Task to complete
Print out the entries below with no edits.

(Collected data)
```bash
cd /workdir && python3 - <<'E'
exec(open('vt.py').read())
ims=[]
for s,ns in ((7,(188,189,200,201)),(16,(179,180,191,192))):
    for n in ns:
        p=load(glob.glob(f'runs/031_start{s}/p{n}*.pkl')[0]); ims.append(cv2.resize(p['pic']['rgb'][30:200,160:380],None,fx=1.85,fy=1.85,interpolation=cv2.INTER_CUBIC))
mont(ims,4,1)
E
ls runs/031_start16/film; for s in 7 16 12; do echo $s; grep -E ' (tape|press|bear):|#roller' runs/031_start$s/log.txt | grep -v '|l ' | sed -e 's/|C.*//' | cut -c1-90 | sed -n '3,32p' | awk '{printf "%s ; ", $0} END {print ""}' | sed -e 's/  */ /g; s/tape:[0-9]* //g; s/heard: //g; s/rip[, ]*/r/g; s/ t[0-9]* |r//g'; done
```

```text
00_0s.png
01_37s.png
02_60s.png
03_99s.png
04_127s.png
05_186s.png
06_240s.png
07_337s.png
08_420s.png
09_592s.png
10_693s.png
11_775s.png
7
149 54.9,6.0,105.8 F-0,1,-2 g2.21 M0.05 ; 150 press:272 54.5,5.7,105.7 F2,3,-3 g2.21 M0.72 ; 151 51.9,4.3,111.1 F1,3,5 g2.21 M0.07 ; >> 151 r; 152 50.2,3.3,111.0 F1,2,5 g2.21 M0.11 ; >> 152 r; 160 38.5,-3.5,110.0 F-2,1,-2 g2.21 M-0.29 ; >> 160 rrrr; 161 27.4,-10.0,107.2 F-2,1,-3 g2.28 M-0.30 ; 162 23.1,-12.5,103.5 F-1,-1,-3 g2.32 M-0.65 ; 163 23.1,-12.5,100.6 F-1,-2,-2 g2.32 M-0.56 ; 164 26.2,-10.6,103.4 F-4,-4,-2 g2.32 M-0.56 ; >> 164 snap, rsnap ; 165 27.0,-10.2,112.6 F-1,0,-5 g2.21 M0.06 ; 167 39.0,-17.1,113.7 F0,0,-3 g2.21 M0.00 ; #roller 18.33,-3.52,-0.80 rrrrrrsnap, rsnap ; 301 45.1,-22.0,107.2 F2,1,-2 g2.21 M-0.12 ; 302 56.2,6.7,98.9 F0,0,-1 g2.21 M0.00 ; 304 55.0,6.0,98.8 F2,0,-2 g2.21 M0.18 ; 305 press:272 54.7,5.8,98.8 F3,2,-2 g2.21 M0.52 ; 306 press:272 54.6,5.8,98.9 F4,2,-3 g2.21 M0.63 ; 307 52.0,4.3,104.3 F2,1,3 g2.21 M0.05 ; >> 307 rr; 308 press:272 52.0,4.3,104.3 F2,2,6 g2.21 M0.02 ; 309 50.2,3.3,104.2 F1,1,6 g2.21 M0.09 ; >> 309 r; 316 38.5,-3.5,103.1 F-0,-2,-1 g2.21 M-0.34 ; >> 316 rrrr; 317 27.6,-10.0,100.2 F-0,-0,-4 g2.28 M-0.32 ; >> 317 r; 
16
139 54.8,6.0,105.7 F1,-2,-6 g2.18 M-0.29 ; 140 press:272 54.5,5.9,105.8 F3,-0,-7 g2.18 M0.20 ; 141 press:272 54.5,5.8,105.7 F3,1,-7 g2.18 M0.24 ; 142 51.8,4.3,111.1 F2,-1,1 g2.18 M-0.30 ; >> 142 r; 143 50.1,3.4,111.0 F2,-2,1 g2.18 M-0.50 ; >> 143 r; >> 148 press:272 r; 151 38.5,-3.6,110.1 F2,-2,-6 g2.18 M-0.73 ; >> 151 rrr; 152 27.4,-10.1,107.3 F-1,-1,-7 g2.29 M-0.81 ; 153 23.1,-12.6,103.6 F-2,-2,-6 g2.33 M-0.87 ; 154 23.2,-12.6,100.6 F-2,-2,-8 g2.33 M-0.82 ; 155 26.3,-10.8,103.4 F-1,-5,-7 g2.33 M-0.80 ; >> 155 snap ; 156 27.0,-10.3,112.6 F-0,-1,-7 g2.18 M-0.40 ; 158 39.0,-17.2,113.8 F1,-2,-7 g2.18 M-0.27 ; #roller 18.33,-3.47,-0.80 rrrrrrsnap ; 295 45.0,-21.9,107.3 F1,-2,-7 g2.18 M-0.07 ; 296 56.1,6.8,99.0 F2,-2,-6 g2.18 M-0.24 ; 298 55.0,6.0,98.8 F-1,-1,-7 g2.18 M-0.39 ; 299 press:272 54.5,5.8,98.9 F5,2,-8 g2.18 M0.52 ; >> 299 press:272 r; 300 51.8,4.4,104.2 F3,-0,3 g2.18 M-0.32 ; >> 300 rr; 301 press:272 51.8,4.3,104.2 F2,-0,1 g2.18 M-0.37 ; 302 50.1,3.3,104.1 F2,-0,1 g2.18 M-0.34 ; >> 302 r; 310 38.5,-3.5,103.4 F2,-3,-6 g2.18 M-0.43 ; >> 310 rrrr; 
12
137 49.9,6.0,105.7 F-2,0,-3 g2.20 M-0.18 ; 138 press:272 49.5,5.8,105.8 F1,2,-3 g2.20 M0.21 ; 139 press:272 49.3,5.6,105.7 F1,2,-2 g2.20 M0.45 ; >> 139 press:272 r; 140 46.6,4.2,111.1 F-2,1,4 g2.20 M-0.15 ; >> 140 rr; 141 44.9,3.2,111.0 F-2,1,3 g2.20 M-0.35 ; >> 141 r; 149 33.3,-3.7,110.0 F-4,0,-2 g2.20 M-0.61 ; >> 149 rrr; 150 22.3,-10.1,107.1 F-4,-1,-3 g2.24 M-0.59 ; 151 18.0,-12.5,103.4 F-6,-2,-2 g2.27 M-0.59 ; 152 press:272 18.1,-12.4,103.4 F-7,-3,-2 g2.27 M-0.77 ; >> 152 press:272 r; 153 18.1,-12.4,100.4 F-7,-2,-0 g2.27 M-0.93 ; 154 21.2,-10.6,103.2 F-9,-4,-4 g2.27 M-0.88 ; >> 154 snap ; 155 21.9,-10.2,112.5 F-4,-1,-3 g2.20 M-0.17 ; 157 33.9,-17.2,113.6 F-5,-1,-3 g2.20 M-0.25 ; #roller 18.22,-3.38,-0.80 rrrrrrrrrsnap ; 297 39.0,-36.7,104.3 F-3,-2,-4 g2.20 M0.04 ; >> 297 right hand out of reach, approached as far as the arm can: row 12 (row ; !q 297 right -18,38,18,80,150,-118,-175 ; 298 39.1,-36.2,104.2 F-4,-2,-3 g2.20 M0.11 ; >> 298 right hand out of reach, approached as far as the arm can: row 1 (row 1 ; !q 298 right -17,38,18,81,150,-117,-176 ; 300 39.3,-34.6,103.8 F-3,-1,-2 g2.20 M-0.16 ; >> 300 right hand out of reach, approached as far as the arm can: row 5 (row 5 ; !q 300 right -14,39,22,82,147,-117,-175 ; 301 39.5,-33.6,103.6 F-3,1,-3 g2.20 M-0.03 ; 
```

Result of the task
```bash
cd /workdir && python3 - <<'E'
exec(open('vt.py').read())
ims=[]
for s,ns in ((7,(188,189,200,201)),(16,(179,180,191,192))):
    for n in ns:
        p=load(glob.glob(f'runs/031_start{s}/p{n}*.pkl')[0]); ims.append(cv2.resize(p['pic']['rgb'][30:200,160:380],None,fx=1.85,fy=1.85,interpolation=cv2.INTER_CUBIC))
mont(ims,4,1)
E
ls runs/031_start16/film; for s in 7 16 12; do echo $s; grep -E ' (tape|press|bear):|#roller' runs/031_start$s/log.txt | grep -v '|l ' | sed -e 's/|C.*//' | cut -c1-90 | sed -n '3,32p' | awk '{printf "%s ; ", $0} END {print ""}' | sed -e 's/  */ /g; s/tape:[0-9]* //g; s/heard: //g; s/rip[, ]*/r/g; s/ t[0-9]* |r//g'; done
```

```text
00_0s.png
01_37s.png
02_60s.png
03_99s.png
04_127s.png
05_186s.png
06_240s.png
07_337s.png
08_420s.png
09_592s.png
10_693s.png
11_775s.png
7
149 54.9,6.0,105.8 F-0,1,-2 g2.21 M0.05 ; 150 press:272 54.5,5.7,105.7 F2,3,-3 g2.21 M0.72 ; 151 51.9,4.3,111.1 F1,3,5 g2.21 M0.07 ; >> 151 r; 152 50.2,3.3,111.0 F1,2,5 g2.21 M0.11 ; >> 152 r; 160 38.5,-3.5,110.0 F-2,1,-2 g2.21 M-0.29 ; >> 160 rrrr; 161 27.4,-10.0,107.2 F-2,1,-3 g2.28 M-0.30 ; 162 23.1,-12.5,103.5 F-1,-1,-3 g2.32 M-0.65 ; 163 23.1,-12.5,100.6 F-1,-2,-2 g2.32 M-0.56 ; 164 26.2,-10.6,103.4 F-4,-4,-2 g2.32 M-0.56 ; >> 164 snap, rsnap ; 165 27.0,-10.2,112.6 F-1,0,-5 g2.21 M0.06 ; 167 39.0,-17.1,113.7 F0,0,-3 g2.21 M0.00 ; #roller 18.33,-3.52,-0.80 rrrrrrsnap, rsnap ; 301 45.1,-22.0,107.2 F2,1,-2 g2.21 M-0.12 ; 302 56.2,6.7,98.9 F0,0,-1 g2.21 M0.00 ; 304 55.0,6.0,98.8 F2,0,-2 g2.21 M0.18 ; 305 press:272 54.7,5.8,98.8 F3,2,-2 g2.21 M0.52 ; 306 press:272 54.6,5.8,98.9 F4,2,-3 g2.21 M0.63 ; 307 52.0,4.3,104.3 F2,1,3 g2.21 M0.05 ; >> 307 rr; 308 press:272 52.0,4.3,104.3 F2,2,6 g2.21 M0.02 ; 309 50.2,3.3,104.2 F1,1,6 g2.21 M0.09 ; >> 309 r; 316 38.5,-3.5,103.1 F-0,-2,-1 g2.21 M-0.34 ; >> 316 rrrr; 317 27.6,-10.0,100.2 F-0,-0,-4 g2.28 M-0.32 ; >> 317 r; 
16
139 54.8,6.0,105.7 F1,-2,-6 g2.18 M-0.29 ; 140 press:272 54.5,5.9,105.8 F3,-0,-7 g2.18 M0.20 ; 141 press:272 54.5,5.8,105.7 F3,1,-7 g2.18 M0.24 ; 142 51.8,4.3,111.1 F2,-1,1 g2.18 M-0.30 ; >> 142 r; 143 50.1,3.4,111.0 F2,-2,1 g2.18 M-0.50 ; >> 143 r; >> 148 press:272 r; 151 38.5,-3.6,110.1 F2,-2,-6 g2.18 M-0.73 ; >> 151 rrr; 152 27.4,-10.1,107.3 F-1,-1,-7 g2.29 M-0.81 ; 153 23.1,-12.6,103.6 F-2,-2,-6 g2.33 M-0.87 ; 154 23.2,-12.6,100.6 F-2,-2,-8 g2.33 M-0.82 ; 155 26.3,-10.8,103.4 F-1,-5,-7 g2.33 M-0.80 ; >> 155 snap ; 156 27.0,-10.3,112.6 F-0,-1,-7 g2.18 M-0.40 ; 158 39.0,-17.2,113.8 F1,-2,-7 g2.18 M-0.27 ; #roller 18.33,-3.47,-0.80 rrrrrrsnap ; 295 45.0,-21.9,107.3 F1,-2,-7 g2.18 M-0.07 ; 296 56.1,6.8,99.0 F2,-2,-6 g2.18 M-0.24 ; 298 55.0,6.0,98.8 F-1,-1,-7 g2.18 M-0.39 ; 299 press:272 54.5,5.8,98.9 F5,2,-8 g2.18 M0.52 ; >> 299 press:272 r; 300 51.8,4.4,104.2 F3,-0,3 g2.18 M-0.32 ; >> 300 rr; 301 press:272 51.8,4.3,104.2 F2,-0,1 g2.18 M-0.37 ; 302 50.1,3.3,104.1 F2,-0,1 g2.18 M-0.34 ; >> 302 r; 310 38.5,-3.5,103.4 F2,-3,-6 g2.18 M-0.43 ; >> 310 rrrr; 
12
137 49.9,6.0,105.7 F-2,0,-3 g2.20 M-0.18 ; 138 press:272 49.5,5.8,105.8 F1,2,-3 g2.20 M0.21 ; 139 press:272 49.3,5.6,105.7 F1,2,-2 g2.20 M0.45 ; >> 139 press:272 r; 140 46.6,4.2,111.1 F-2,1,4 g2.20 M-0.15 ; >> 140 rr; 141 44.9,3.2,111.0 F-2,1,3 g2.20 M-0.35 ; >> 141 r; 149 33.3,-3.7,110.0 F-4,0,-2 g2.20 M-0.61 ; >> 149 rrr; 150 22.3,-10.1,107.1 F-4,-1,-3 g2.24 M-0.59 ; 151 18.0,-12.5,103.4 F-6,-2,-2 g2.27 M-0.59 ; 152 press:272 18.1,-12.4,103.4 F-7,-3,-2 g2.27 M-0.77 ; >> 152 press:272 r; 153 18.1,-12.4,100.4 F-7,-2,-0 g2.27 M-0.93 ; 154 21.2,-10.6,103.2 F-9,-4,-4 g2.27 M-0.88 ; >> 154 snap ; 155 21.9,-10.2,112.5 F-4,-1,-3 g2.20 M-0.17 ; 157 33.9,-17.2,113.6 F-5,-1,-3 g2.20 M-0.25 ; #roller 18.22,-3.38,-0.80 rrrrrrrrrsnap ; 297 39.0,-36.7,104.3 F-3,-2,-4 g2.20 M0.04 ; >> 297 right hand out of reach, approached as far as the arm can: row 12 (row ; !q 297 right -18,38,18,80,150,-118,-175 ; 298 39.1,-36.2,104.2 F-4,-2,-3 g2.20 M0.11 ; >> 298 right hand out of reach, approached as far as the arm can: row 1 (row 1 ; !q 298 right -17,38,18,81,150,-117,-176 ; 300 39.3,-34.6,103.8 F-3,-1,-2 g2.20 M-0.16 ; >> 300 right hand out of reach, approached as far as the arm can: row 5 (row 5 ; !q 300 right -14,39,22,82,147,-117,-175 ; 301 39.5,-33.6,103.6 F-3,1,-3 g2.20 M-0.03 ; 
```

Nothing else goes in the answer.